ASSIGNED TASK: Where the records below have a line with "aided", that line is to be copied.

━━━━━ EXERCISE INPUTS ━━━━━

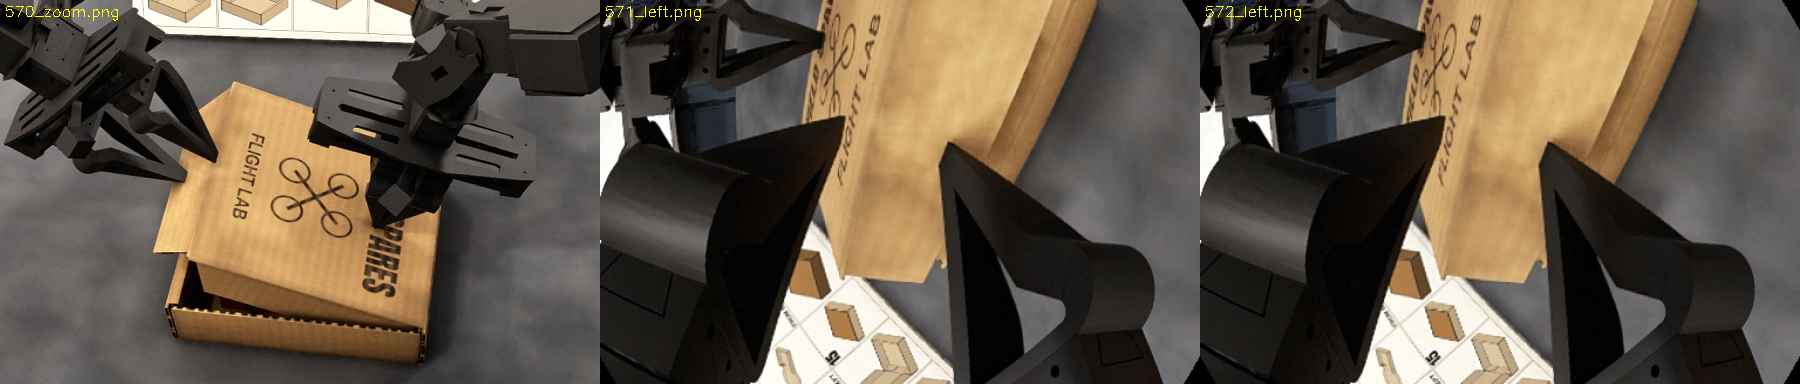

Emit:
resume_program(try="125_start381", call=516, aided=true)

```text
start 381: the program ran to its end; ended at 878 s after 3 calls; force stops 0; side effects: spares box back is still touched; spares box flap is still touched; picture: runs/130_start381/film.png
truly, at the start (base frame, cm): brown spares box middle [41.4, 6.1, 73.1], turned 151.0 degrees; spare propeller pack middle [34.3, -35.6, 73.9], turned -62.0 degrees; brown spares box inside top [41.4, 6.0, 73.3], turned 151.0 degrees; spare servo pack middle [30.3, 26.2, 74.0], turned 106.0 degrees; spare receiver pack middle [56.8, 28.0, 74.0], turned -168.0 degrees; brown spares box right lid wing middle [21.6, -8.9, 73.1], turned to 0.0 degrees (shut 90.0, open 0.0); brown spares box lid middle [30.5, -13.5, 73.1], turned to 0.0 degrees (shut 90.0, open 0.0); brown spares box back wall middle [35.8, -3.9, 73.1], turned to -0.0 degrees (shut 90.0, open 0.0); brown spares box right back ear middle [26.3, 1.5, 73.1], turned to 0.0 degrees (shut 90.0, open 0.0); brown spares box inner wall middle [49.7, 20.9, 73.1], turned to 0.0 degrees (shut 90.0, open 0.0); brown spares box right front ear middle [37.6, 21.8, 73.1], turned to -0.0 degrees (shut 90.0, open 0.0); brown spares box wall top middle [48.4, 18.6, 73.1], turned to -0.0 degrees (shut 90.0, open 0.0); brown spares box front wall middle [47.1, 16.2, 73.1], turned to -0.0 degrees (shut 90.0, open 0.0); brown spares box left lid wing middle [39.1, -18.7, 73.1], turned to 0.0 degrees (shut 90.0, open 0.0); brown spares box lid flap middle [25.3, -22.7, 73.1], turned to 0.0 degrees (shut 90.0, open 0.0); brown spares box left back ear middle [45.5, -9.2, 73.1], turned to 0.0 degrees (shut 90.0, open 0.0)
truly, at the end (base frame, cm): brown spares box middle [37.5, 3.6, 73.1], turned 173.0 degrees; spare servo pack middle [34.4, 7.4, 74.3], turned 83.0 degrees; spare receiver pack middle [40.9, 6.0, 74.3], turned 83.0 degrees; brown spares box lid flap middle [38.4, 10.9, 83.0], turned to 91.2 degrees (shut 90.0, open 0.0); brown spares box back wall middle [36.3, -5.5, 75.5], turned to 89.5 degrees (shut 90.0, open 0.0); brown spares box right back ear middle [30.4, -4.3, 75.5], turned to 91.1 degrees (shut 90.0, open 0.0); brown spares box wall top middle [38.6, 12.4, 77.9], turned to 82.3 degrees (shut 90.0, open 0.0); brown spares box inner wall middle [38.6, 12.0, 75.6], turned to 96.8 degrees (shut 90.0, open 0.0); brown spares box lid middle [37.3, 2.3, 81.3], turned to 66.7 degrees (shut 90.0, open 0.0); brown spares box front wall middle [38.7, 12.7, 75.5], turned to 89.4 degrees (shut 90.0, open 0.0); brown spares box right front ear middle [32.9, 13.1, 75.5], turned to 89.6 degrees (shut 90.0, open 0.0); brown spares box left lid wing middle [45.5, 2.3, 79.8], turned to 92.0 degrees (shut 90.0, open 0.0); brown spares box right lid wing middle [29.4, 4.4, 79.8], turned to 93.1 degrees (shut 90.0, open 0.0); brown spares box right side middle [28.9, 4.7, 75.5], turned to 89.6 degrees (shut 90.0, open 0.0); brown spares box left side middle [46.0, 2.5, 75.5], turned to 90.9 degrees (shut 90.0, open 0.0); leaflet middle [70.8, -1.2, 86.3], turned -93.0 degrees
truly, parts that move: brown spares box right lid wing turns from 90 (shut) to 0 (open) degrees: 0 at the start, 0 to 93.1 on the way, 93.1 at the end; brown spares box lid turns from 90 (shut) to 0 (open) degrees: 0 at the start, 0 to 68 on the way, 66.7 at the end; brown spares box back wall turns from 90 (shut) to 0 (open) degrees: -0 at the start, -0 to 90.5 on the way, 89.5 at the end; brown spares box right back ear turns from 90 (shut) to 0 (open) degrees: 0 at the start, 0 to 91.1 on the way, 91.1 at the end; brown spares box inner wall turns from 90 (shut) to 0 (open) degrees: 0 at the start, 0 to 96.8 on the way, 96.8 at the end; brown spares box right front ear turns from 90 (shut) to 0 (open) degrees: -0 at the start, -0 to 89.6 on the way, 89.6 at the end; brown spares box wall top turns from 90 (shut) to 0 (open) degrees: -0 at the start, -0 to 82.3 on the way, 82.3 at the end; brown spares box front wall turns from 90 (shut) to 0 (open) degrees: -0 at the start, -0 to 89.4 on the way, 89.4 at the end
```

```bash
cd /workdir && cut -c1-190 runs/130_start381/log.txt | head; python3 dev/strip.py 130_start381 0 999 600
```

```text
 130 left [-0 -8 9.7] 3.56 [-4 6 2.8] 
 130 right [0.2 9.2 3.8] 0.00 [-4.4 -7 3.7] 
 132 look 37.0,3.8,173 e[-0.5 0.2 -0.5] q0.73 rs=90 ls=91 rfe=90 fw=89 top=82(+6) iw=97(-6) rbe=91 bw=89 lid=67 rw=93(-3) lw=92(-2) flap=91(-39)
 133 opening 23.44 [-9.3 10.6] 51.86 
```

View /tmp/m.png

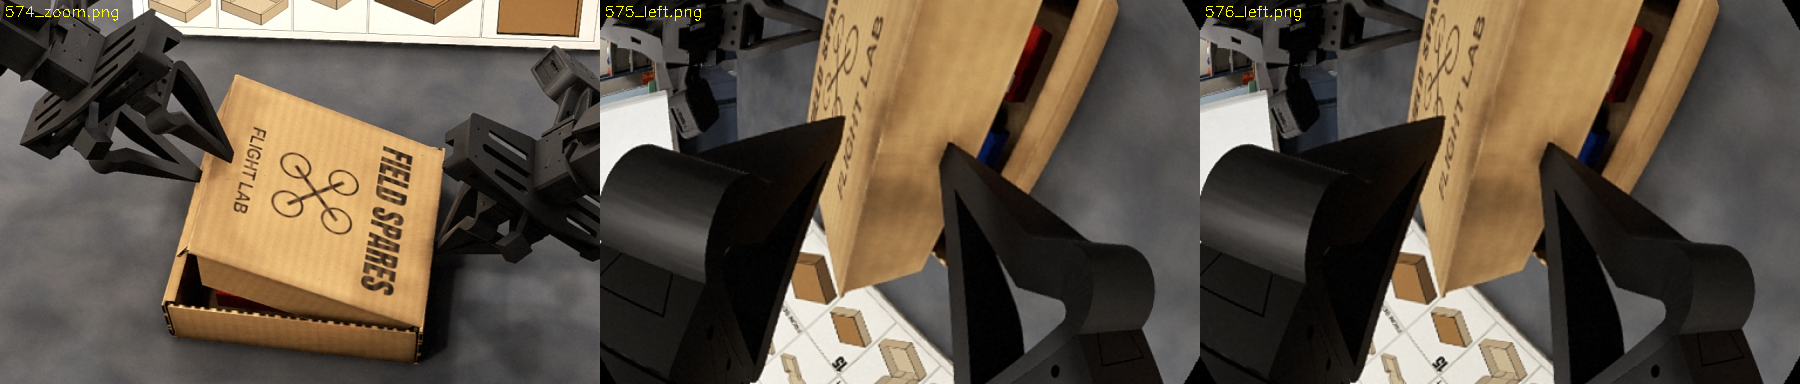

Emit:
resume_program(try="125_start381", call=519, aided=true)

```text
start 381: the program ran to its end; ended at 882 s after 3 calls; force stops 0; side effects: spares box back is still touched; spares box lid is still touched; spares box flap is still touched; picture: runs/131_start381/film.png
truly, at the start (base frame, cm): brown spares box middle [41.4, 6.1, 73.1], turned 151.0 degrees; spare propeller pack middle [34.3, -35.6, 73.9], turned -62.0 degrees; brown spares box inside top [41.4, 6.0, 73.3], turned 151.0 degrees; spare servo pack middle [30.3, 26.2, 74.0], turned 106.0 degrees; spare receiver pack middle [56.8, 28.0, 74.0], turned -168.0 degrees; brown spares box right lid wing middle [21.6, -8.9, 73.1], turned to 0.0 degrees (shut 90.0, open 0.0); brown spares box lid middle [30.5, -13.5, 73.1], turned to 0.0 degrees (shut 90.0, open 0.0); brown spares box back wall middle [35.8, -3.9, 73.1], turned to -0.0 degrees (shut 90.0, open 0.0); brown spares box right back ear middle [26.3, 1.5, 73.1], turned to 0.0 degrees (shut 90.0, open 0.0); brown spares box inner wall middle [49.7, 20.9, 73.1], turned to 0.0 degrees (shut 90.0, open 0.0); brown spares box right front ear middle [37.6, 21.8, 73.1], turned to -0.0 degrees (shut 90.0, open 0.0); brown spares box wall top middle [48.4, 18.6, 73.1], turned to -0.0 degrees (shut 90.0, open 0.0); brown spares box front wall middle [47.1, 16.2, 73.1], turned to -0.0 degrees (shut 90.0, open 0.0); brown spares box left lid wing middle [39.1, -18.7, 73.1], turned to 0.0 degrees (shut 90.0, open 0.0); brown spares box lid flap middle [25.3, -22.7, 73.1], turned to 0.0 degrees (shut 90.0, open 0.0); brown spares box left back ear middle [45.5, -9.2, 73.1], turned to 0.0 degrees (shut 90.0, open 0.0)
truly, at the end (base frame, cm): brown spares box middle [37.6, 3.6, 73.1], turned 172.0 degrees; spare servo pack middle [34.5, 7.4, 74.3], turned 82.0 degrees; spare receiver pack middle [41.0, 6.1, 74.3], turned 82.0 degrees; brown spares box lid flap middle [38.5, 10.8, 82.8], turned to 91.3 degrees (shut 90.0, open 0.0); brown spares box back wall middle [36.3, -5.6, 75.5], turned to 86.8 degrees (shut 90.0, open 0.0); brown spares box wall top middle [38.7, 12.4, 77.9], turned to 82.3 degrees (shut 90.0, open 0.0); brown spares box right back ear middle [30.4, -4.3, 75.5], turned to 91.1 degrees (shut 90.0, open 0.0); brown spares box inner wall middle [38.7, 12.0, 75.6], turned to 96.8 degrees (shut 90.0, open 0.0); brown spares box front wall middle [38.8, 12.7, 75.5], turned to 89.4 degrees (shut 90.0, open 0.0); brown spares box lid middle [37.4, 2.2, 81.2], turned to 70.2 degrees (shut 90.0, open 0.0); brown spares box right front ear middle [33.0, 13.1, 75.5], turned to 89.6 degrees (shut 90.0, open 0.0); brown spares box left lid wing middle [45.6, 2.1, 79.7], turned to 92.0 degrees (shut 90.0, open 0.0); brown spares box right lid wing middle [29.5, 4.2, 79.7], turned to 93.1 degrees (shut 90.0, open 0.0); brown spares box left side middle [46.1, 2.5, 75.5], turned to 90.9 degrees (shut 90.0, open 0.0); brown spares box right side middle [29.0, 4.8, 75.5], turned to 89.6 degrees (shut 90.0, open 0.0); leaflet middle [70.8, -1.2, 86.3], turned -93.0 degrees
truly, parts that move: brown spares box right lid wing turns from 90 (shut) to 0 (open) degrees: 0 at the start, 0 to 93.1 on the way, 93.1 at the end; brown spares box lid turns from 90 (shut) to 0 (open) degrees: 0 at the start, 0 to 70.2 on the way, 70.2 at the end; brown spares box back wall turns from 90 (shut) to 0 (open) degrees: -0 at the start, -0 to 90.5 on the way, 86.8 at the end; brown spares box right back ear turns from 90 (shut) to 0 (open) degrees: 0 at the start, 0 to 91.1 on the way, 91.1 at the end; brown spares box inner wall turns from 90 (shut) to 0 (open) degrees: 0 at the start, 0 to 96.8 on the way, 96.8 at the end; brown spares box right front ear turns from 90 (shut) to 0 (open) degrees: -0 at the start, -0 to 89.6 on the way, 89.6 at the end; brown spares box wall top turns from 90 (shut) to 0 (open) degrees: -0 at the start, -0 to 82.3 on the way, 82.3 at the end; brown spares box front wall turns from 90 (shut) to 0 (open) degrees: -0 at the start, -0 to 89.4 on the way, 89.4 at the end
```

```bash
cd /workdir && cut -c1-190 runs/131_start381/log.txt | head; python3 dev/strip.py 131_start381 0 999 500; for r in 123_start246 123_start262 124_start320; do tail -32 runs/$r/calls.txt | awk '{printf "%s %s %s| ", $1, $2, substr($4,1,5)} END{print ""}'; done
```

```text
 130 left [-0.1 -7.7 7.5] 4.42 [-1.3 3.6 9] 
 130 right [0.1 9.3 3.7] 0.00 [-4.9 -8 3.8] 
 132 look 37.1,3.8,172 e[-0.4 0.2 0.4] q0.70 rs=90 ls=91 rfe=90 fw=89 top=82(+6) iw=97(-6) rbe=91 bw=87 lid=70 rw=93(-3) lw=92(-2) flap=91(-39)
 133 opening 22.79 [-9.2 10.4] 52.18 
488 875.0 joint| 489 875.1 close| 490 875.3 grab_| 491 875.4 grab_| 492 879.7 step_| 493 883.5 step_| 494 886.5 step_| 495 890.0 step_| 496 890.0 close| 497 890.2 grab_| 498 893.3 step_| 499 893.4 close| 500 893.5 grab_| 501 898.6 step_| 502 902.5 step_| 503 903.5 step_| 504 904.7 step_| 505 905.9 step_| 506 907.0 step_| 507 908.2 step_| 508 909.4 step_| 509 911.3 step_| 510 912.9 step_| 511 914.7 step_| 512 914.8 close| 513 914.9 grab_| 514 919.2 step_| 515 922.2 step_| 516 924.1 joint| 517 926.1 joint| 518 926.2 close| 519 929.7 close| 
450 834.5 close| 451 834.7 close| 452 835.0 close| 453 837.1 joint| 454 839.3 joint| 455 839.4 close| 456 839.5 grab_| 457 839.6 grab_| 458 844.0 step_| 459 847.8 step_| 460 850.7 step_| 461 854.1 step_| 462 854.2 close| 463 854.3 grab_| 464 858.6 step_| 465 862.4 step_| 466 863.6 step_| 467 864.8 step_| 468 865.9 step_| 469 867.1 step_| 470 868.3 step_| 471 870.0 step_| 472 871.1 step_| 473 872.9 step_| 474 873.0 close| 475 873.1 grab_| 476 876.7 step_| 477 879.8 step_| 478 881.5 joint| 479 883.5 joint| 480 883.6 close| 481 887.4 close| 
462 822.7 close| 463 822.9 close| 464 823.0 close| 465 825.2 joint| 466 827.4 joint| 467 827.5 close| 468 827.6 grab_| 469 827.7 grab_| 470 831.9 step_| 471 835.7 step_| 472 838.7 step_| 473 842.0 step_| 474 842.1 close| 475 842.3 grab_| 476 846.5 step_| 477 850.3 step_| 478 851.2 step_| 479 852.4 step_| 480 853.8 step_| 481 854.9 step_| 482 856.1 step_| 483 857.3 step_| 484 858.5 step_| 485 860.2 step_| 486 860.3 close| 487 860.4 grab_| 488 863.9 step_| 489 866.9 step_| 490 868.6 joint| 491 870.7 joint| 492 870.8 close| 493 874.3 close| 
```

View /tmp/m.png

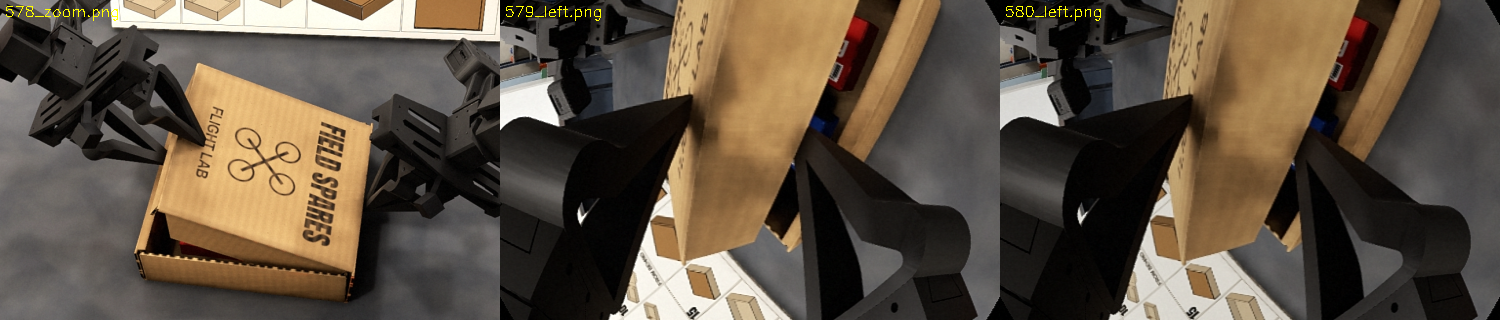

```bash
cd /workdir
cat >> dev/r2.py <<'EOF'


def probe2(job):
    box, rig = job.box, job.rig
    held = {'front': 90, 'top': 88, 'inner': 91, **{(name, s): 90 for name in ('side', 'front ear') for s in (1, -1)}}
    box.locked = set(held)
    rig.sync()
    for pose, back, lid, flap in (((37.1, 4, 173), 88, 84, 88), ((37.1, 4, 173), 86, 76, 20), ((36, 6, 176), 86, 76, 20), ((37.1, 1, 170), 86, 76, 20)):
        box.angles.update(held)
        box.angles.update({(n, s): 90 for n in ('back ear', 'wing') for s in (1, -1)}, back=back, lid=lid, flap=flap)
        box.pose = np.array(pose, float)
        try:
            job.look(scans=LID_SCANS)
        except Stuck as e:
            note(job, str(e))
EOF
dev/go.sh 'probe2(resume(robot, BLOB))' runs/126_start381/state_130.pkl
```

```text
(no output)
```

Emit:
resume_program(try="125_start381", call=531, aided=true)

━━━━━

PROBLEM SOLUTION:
resume_program(try="125_start381", call=516, aided=true)
resume_program(try="125_start381", call=519, aided=true)
resume_program(try="125_start381", call=531, aided=true)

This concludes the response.